Altgriechisch hieß sie Smýrna, was antiken Quellen zufolge der Name einer Amazone war. Neben der Multikulturalität (Griechisch, Türkisch, Armenisch, Levantinisch) interpretieren die beiden Künstlerinnen dies als feministisches Signal. Bilici und Dayan-Mair fanden aber noch mehr Gemeinsamkeiten, so ist beider erste Heimat der Stadtteil Karşıyaka. Ebenso wollten sie beiden nach Europa und vermissen hier vor allem Meer und Sonne.

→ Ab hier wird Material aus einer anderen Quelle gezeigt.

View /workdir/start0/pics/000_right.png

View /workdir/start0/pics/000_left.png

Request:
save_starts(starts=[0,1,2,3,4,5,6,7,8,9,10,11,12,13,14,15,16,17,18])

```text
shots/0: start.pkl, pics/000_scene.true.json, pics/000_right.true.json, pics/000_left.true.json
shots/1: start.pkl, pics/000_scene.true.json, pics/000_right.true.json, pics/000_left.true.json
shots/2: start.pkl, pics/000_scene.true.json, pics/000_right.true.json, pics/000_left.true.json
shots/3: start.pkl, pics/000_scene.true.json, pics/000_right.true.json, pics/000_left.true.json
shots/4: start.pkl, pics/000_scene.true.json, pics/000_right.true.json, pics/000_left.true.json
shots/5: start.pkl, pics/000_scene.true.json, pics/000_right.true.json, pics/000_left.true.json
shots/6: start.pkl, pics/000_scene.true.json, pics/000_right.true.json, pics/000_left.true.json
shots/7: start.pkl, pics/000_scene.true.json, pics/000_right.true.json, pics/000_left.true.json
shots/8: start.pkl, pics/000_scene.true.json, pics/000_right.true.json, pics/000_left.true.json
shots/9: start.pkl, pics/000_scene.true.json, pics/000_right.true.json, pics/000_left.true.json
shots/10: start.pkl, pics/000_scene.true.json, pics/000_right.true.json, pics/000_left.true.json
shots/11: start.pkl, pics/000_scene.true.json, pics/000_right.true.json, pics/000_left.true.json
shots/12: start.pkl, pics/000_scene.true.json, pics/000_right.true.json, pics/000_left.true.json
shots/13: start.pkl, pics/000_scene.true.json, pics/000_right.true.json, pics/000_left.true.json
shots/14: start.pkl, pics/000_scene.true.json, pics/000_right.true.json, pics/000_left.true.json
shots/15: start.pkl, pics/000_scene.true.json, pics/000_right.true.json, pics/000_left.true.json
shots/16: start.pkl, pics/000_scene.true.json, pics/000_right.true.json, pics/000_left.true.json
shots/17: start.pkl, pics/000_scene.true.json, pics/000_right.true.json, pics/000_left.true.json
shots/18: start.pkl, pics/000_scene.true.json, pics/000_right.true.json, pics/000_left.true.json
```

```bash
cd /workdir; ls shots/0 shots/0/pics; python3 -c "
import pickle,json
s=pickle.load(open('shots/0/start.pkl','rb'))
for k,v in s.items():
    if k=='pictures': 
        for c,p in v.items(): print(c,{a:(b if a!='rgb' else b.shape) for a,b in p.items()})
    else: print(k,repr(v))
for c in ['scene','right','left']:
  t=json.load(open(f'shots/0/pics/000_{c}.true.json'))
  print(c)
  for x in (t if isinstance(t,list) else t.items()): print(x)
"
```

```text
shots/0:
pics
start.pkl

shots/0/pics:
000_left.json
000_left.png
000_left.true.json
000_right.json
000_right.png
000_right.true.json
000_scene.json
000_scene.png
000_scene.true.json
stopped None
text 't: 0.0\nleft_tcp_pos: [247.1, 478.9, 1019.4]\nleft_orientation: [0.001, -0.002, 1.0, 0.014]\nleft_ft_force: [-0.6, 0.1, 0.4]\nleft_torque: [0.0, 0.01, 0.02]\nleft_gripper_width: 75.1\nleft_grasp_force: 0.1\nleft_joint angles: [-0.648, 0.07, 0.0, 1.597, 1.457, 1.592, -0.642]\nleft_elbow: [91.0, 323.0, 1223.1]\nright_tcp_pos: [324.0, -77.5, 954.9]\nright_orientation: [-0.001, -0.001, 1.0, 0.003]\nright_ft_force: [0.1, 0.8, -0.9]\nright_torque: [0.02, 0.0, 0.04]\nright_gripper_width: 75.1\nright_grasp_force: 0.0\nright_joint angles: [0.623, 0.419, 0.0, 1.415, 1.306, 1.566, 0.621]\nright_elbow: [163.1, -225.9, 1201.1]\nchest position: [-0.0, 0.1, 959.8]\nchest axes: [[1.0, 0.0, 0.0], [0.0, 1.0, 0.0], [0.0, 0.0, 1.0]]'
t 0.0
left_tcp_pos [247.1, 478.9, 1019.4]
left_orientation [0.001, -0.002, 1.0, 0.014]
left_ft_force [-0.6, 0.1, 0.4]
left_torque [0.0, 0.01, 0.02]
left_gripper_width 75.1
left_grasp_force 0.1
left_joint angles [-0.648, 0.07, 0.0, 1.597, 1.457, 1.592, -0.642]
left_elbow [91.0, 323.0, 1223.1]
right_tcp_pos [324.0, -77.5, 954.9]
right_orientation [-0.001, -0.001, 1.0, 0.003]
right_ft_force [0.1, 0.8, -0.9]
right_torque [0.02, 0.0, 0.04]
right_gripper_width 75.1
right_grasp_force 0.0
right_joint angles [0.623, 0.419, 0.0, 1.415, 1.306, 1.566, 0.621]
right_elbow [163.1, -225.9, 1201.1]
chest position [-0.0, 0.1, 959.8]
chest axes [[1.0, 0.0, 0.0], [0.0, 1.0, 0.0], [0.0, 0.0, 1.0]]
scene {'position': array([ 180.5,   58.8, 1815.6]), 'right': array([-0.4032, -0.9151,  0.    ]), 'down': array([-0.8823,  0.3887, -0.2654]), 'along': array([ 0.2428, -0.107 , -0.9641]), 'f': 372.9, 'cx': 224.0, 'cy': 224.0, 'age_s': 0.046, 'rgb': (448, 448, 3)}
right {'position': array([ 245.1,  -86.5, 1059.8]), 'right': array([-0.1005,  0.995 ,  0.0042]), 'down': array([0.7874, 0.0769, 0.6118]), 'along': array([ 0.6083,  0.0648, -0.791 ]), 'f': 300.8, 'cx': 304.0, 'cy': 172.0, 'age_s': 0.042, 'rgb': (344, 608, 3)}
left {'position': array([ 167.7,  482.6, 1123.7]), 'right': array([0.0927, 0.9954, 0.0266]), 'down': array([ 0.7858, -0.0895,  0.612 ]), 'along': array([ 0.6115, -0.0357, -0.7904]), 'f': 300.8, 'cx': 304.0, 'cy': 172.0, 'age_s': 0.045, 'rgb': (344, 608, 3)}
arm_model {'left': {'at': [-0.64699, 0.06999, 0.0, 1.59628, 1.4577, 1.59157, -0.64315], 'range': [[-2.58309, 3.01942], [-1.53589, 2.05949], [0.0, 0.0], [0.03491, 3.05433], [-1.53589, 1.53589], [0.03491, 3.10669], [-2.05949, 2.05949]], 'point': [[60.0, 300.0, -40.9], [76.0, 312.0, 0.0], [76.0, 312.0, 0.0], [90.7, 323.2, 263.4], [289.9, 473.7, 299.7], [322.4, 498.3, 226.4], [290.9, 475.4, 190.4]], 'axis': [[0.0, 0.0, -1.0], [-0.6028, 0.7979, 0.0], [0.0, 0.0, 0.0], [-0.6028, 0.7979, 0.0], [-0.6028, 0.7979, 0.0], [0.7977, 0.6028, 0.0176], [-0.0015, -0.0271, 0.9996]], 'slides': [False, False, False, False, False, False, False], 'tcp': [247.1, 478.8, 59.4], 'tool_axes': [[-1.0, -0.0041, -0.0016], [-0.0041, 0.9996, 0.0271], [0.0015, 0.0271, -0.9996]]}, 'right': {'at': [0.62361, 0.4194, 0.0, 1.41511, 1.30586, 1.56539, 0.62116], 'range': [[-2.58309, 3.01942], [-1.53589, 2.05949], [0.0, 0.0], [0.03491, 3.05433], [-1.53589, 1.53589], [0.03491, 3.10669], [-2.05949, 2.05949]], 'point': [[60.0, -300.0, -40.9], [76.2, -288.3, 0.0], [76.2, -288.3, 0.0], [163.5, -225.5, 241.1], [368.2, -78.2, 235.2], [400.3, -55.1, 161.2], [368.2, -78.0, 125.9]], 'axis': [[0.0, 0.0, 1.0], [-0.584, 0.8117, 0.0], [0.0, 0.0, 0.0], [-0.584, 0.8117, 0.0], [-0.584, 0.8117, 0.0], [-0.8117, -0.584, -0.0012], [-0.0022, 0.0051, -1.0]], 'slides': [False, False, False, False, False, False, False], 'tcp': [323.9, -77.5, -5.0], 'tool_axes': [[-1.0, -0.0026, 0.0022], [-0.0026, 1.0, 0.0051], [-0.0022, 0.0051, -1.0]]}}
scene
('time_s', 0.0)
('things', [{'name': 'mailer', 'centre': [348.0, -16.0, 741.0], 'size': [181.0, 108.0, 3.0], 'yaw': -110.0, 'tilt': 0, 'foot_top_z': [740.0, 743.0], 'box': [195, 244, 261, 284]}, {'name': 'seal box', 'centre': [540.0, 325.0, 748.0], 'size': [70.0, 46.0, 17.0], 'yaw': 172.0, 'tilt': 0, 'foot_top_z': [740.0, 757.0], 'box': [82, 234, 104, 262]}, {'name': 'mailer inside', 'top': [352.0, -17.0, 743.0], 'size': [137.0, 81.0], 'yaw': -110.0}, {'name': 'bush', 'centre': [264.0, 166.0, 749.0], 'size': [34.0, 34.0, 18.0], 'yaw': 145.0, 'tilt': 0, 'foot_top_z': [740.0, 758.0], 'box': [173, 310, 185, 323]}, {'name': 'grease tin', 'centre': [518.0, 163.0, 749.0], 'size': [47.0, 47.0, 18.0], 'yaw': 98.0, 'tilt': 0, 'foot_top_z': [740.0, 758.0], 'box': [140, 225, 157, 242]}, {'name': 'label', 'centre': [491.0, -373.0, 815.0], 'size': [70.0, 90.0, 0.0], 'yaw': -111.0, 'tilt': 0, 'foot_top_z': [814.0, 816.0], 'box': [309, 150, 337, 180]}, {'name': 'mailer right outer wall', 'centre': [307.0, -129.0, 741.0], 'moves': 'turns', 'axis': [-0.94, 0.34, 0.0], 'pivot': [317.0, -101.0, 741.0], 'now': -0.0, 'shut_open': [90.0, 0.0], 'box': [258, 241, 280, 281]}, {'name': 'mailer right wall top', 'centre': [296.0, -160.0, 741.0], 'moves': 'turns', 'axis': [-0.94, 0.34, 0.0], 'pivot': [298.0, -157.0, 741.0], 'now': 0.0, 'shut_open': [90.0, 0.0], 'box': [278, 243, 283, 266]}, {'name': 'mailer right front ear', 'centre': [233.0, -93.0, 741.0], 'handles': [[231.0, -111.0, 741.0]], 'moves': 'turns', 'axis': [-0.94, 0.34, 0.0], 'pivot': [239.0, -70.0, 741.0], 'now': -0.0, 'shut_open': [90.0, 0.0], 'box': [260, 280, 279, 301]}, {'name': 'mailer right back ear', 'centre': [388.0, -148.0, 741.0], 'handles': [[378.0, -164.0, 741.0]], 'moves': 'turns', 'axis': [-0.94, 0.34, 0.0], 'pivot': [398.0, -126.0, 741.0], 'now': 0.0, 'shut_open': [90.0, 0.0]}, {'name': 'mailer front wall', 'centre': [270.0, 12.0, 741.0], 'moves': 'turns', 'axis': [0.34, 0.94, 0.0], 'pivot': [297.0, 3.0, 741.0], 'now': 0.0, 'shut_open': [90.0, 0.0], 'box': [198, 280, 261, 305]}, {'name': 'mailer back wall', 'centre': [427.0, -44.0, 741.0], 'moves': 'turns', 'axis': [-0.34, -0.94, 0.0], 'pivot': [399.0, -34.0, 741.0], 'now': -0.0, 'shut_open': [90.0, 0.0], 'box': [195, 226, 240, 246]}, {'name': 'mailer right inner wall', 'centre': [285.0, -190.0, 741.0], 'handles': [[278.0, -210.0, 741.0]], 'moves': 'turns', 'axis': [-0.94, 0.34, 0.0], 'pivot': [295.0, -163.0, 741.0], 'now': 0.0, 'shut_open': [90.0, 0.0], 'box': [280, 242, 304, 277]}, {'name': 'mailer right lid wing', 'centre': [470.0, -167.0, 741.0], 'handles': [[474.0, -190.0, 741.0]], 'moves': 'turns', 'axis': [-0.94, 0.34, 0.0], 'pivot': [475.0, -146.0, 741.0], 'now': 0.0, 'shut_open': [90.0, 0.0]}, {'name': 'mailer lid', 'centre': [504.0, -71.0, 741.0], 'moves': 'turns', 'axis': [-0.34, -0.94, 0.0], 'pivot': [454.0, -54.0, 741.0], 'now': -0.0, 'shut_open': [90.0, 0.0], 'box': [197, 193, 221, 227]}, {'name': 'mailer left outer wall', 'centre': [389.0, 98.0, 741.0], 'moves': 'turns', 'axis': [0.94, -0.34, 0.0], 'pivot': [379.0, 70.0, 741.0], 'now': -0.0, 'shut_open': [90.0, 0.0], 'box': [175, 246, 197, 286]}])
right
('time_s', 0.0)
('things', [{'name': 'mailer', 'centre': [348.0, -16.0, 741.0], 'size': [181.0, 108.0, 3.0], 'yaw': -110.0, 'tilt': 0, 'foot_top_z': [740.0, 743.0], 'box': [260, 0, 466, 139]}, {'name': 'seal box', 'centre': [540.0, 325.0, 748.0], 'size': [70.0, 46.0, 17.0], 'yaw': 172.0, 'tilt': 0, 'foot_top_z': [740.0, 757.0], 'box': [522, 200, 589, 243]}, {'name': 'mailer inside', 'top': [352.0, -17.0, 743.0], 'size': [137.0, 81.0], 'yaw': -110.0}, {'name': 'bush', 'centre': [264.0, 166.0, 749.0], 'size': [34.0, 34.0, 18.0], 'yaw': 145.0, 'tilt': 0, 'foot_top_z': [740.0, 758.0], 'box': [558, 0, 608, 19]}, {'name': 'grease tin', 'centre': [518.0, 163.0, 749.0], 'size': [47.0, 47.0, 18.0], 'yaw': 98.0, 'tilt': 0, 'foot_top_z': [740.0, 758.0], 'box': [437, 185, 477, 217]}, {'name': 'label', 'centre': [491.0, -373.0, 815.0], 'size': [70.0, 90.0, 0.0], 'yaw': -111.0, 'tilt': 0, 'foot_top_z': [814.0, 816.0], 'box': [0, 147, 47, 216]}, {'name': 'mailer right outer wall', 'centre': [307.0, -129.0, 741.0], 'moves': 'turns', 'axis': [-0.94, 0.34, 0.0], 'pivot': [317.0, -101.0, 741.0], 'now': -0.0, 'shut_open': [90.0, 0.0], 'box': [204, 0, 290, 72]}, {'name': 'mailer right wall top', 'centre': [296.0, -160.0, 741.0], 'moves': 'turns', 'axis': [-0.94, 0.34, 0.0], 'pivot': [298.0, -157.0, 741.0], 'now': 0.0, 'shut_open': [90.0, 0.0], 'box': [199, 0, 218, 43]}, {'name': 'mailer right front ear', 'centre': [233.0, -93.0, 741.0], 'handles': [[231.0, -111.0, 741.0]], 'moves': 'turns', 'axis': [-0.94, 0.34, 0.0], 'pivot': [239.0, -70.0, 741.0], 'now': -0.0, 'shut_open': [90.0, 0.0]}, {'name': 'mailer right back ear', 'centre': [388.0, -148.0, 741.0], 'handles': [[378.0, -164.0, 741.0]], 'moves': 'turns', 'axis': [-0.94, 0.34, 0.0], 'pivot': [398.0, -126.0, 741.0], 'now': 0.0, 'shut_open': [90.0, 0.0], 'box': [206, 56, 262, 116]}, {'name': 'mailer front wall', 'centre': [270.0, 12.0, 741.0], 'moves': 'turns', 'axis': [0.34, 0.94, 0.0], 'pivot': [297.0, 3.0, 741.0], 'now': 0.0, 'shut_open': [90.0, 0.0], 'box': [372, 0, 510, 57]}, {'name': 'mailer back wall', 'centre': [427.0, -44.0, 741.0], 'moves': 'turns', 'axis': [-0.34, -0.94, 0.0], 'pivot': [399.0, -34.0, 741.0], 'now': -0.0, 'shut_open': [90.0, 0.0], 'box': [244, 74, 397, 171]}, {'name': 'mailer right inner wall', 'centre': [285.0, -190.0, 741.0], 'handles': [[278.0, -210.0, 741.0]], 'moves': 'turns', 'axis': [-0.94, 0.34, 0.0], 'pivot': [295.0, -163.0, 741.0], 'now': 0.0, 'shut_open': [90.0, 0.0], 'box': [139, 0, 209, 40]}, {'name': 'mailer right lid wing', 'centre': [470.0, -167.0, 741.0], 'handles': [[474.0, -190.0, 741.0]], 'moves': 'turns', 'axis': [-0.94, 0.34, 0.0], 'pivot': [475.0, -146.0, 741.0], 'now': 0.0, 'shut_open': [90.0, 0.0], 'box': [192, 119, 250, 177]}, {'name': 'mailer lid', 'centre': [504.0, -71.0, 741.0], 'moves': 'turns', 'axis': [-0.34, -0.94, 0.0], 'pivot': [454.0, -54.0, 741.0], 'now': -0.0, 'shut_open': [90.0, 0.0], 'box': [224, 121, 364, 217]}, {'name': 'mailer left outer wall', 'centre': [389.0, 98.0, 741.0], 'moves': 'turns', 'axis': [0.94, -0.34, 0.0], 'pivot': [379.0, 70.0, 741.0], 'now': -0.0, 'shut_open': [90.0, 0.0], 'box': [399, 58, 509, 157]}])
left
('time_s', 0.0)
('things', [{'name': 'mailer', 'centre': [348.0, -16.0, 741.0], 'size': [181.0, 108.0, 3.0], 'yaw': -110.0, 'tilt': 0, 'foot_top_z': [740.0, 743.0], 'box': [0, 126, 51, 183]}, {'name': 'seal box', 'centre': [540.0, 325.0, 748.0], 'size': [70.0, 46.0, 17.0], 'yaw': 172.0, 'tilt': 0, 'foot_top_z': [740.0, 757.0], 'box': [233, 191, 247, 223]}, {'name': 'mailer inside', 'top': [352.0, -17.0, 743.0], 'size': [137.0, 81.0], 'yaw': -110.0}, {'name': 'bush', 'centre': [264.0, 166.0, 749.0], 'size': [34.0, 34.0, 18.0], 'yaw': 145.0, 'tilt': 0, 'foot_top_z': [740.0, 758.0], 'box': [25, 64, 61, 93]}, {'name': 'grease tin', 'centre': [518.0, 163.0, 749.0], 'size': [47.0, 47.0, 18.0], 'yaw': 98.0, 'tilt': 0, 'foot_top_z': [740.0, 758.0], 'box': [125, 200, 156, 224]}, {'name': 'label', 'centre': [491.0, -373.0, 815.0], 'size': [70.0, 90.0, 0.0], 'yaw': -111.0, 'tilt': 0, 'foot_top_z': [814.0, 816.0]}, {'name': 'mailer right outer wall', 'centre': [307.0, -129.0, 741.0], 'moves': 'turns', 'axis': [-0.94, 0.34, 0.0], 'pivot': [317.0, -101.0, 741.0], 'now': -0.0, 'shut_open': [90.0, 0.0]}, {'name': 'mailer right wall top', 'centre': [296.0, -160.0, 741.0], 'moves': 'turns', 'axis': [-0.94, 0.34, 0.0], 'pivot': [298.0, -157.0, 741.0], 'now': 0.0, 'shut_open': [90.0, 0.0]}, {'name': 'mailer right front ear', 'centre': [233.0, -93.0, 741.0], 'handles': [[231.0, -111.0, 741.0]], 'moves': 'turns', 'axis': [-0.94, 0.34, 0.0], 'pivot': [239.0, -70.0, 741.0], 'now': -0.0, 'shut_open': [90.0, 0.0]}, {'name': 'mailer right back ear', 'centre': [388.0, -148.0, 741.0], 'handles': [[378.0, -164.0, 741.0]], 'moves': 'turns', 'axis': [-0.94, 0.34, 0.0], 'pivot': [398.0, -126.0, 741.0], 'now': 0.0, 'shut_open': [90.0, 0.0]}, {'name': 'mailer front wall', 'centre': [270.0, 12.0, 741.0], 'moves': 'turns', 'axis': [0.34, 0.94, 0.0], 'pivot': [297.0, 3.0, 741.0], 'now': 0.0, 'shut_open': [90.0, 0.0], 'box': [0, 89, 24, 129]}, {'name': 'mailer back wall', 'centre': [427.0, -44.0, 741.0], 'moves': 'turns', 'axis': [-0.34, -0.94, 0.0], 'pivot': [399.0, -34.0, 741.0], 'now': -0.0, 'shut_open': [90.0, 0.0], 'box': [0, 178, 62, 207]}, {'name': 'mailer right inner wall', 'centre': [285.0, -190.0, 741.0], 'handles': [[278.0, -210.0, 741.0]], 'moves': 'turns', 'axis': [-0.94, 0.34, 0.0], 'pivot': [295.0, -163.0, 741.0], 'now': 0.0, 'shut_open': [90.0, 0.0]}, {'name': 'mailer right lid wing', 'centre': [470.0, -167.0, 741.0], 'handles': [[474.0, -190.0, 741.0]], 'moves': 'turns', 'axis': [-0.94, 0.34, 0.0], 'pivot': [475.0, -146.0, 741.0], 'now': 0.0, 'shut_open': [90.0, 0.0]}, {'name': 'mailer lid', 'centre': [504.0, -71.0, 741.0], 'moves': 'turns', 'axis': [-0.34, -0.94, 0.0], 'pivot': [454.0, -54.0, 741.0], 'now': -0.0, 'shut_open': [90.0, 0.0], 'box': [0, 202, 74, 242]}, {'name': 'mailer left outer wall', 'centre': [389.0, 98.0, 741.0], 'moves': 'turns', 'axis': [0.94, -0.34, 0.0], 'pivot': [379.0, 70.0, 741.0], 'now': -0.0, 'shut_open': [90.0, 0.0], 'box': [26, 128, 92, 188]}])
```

Aber nicht nur das, ihre Träume wurden immer wieder durch Ähnliches erschüttert. In der Türkei erworbenen Qualifikationen zählten ebenso wenig wie ihre Sprachkenntnisse. So hatte Özge Dayan-Mair in Istanbul Klassik-Konzerte organisiert, meldete sich auf ein Inserat der Staatsoper für eine Managementposition. Und wurde in einen Raum mit Barockkleidern gebeten, um auf der Straße Tickets zu verkaufen. Deutsch in und durch Sprachkurse stießen auf die Grenzen der Umgebung, die eine ganz andere Sprache zu verwenden scheinen – schau ma amoi.
Irgendwann dazwischen wird auch das besagte Erdbeben angesprochen – wobei in dieser Szene der „Saal oben“ im Kabelwerk in Dunkel getaucht wird -, aber auch damit verbunden, dass ein Gutteil der Zerstörungen auf illegale, nicht erdebeben-sichere Wohnbauten „dank“ korrupter Politiker zurückzuführen war, staatliche Hilfe kaum ankam und noch immer ein Gutteil der Überlebenden in Containern wohnen muss.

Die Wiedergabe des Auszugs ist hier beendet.